Children are also not allowed to be employed in any work deemed harmful to their health, wellbeing or education. Local bylaws list the jobs children cannot do.

Wage entitlements

National Minimum Wage entitlement starts at school leaving age, at the end of June in the school year you become 16.

National Living Wage entitlement starts at age 23 and replaces the National Minimum Wage.

In 2023/24 the rates per hour for the minimum and living wage were:

under-18 years £5.28 National Minimum Wage
18–20 £7.49 National Minimum Wage
21–22 £10.18 National Minimum Wage
from 23 £10.42 National Living Wage

If you’re in an approved apprenticeship a separate minimum wage applies. In 2023/24 the rate per hour was £5.28 for those aged under 19 or aged 19 and over and in the first year of their apprenticeship. From the age of 19 those who have completed the first year of their apprenticeship are entitled to the National Minimum Wage for their age or the National Living Wage for those aged at least 23.

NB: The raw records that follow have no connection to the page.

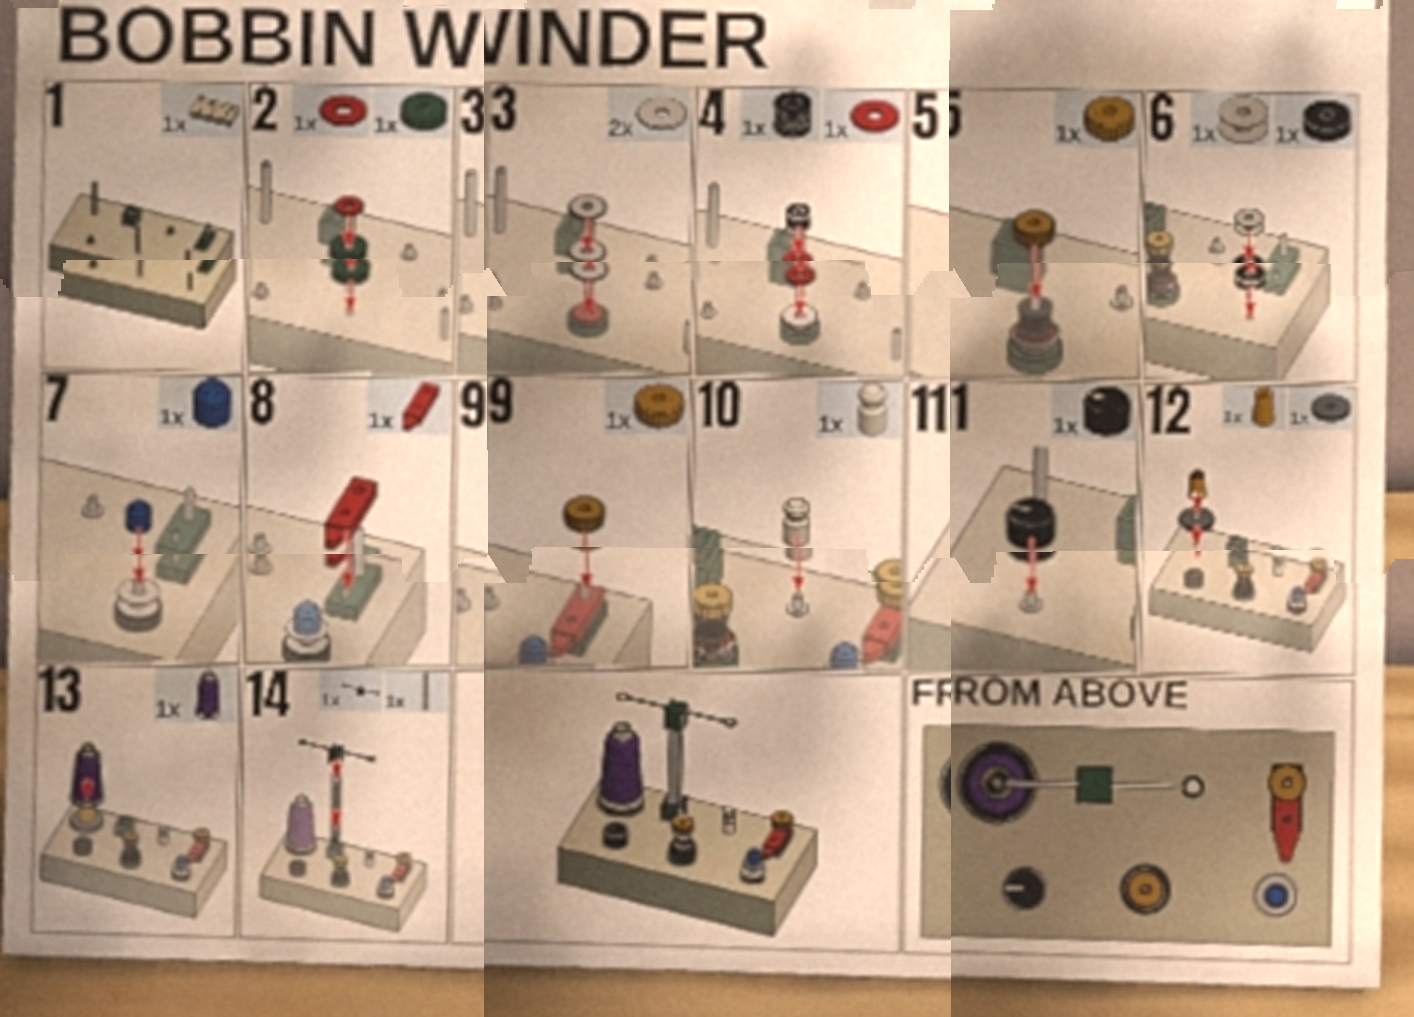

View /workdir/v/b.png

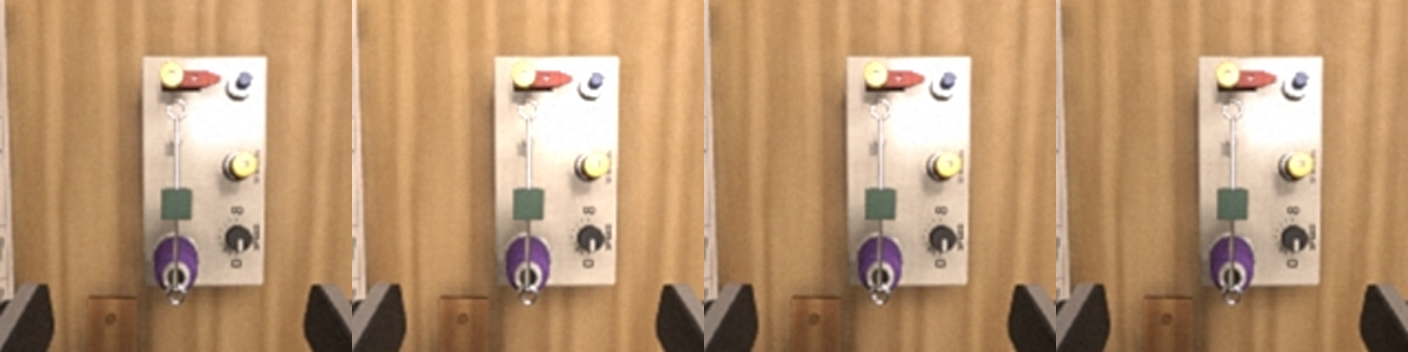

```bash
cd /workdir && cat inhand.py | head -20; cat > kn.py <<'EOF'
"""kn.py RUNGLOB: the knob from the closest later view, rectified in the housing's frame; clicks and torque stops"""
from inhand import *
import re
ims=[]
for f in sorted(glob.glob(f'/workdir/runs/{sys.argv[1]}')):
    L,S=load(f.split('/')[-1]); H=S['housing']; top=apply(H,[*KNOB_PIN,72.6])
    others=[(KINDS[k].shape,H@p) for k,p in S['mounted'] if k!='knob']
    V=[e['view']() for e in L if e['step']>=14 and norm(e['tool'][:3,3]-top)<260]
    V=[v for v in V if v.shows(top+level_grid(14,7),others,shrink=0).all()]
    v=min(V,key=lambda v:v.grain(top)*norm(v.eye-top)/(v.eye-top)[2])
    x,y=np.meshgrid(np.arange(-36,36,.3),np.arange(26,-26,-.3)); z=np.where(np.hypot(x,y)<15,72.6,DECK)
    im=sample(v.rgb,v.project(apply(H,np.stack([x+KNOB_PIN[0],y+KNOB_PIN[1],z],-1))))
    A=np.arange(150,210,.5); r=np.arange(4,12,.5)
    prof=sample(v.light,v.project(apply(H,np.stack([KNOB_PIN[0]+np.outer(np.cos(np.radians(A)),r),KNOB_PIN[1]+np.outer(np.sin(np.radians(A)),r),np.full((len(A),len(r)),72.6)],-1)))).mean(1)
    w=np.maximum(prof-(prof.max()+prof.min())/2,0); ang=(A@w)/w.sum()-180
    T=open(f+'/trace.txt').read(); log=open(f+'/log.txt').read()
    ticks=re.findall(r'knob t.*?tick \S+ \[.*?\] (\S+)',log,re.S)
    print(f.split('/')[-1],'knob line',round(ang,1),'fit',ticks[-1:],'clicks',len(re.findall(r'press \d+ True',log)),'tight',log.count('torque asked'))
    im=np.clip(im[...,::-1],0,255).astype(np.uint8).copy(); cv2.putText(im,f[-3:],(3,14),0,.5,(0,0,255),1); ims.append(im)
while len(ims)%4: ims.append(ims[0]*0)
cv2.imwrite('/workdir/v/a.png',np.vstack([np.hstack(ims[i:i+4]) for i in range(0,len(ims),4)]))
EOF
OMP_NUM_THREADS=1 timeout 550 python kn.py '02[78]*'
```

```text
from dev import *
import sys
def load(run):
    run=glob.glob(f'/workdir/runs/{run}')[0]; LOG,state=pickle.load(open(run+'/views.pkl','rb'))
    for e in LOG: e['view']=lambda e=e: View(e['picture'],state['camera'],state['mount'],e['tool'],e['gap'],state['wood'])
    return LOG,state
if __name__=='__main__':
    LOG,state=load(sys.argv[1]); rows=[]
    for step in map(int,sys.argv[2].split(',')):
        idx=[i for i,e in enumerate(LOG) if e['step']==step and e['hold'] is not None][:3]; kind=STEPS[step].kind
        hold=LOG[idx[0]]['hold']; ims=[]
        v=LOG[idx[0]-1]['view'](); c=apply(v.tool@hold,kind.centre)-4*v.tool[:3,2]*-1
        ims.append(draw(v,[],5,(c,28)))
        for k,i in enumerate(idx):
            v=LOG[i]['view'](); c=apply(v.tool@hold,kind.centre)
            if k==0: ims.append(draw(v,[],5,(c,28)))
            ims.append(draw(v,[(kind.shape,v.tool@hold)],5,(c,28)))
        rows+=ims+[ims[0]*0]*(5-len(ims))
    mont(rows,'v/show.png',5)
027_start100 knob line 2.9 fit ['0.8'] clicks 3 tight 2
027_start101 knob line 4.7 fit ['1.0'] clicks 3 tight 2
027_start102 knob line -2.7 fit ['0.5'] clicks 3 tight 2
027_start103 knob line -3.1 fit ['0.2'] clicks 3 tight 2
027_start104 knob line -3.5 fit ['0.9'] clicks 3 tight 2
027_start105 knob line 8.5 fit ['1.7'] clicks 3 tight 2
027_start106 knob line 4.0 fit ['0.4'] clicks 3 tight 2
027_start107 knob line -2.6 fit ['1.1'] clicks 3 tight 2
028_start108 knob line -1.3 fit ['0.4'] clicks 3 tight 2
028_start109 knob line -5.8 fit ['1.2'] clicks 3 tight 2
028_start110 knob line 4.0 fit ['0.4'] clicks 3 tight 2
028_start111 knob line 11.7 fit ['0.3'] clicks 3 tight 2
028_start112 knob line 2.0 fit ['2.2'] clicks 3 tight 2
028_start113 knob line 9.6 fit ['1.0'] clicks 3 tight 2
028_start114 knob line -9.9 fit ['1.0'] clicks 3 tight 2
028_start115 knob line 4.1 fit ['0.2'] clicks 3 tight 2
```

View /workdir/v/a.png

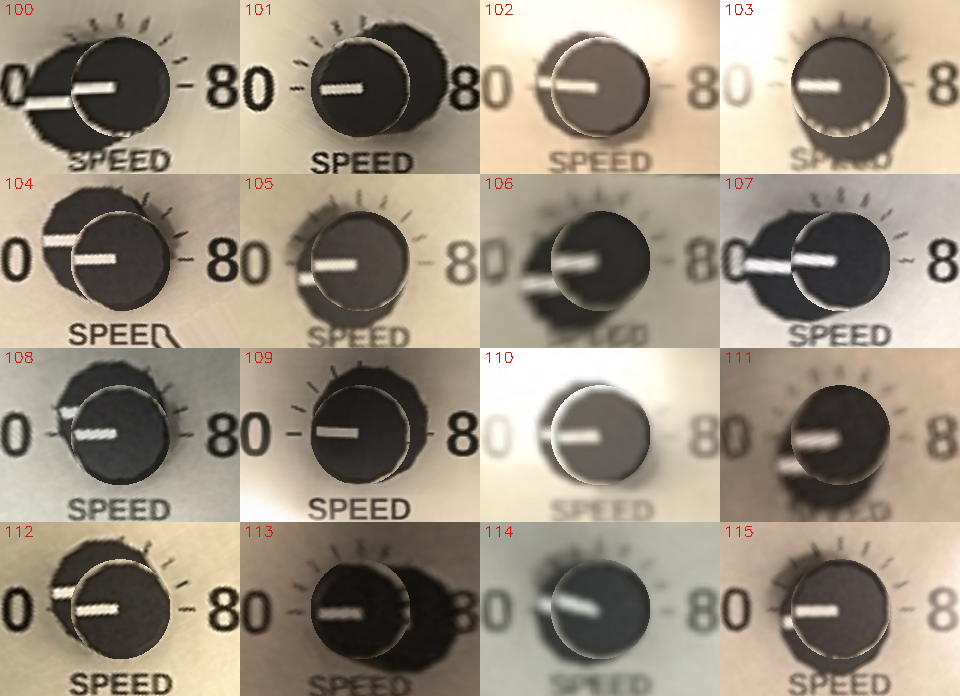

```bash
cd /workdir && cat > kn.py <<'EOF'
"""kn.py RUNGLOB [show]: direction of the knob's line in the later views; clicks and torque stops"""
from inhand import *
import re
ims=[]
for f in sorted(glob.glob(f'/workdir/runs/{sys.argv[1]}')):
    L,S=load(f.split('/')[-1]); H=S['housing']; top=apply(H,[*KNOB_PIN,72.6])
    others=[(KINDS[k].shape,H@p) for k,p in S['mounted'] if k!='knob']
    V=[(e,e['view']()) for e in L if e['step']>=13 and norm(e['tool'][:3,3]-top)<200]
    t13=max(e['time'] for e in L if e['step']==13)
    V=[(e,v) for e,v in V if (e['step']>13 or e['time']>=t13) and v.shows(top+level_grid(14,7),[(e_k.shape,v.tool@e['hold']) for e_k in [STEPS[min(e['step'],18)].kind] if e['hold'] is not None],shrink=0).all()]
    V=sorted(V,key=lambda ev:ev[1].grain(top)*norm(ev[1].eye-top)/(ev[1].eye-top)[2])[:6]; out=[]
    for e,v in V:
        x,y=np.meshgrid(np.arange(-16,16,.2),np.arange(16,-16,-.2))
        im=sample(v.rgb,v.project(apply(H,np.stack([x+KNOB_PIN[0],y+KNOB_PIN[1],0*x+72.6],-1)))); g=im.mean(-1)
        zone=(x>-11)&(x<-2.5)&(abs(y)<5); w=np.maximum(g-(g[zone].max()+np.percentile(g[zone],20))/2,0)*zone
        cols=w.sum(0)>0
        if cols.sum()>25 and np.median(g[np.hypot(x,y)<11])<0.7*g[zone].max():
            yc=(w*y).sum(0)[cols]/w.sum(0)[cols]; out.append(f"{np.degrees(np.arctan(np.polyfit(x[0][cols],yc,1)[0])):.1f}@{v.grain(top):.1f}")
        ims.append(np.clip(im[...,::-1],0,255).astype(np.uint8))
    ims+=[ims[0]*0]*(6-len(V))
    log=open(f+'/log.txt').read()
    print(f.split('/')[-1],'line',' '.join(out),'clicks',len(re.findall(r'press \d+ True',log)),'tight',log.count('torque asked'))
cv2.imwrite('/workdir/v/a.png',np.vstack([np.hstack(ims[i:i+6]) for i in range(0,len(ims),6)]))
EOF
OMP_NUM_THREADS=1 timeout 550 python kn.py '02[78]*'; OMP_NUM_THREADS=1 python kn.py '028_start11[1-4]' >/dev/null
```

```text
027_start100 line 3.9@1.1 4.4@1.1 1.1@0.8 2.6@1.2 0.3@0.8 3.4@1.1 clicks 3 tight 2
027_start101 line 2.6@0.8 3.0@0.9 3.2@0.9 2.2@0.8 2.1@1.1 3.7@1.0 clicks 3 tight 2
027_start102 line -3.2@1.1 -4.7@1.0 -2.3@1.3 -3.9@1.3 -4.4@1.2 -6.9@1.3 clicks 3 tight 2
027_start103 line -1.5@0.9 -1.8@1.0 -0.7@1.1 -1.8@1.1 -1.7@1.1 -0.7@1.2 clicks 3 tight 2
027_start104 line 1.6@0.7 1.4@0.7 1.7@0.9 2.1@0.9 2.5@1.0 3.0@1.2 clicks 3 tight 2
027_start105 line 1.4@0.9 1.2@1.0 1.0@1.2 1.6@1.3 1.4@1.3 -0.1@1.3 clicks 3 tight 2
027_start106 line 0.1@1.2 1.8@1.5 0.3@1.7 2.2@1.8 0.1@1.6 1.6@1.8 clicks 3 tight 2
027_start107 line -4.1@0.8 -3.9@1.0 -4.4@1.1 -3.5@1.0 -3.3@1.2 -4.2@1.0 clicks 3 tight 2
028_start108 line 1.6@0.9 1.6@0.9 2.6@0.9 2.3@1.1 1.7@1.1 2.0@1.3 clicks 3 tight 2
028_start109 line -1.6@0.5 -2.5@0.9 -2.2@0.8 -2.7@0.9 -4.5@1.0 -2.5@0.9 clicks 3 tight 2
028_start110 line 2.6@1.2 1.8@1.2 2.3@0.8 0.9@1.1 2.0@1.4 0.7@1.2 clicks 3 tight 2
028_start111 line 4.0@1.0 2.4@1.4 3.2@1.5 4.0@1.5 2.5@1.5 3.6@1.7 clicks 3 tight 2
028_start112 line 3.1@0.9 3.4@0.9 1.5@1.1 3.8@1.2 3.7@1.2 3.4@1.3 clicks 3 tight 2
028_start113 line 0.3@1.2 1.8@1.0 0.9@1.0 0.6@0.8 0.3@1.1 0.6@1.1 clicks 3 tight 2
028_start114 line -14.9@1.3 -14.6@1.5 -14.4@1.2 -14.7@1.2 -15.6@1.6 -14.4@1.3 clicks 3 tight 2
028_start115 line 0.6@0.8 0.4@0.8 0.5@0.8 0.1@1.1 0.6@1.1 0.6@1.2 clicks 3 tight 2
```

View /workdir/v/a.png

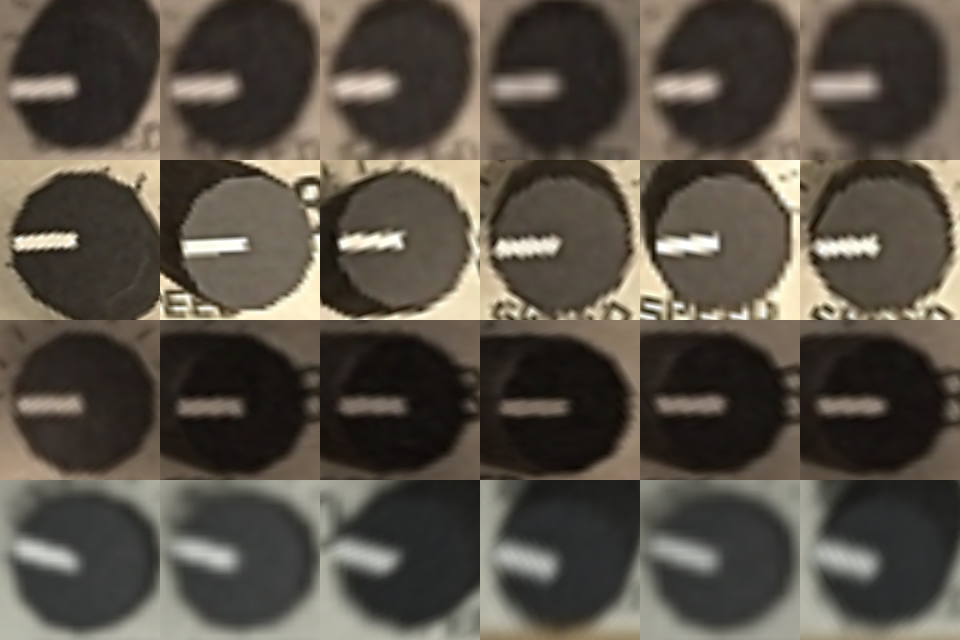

From the age of 18 you’re entitled to full adult employment rights, including the right to a contract of employment from your employer.

The key thing is that your studies should come first. Why? Because they’re designed to skill you up, to get you to an entry point that gives you more options than you have at present. They equip you with what you need for a great future career. At the very least, a careful balance needs to be maintained.

Activity 1  Minimum wage check

Timing: Allow about 5 minutes

What’s the minimum wage for your age?

If you’re working part-time look at your most recent pay slip. Are you getting paid at least the minimum wage rate that applies to your age?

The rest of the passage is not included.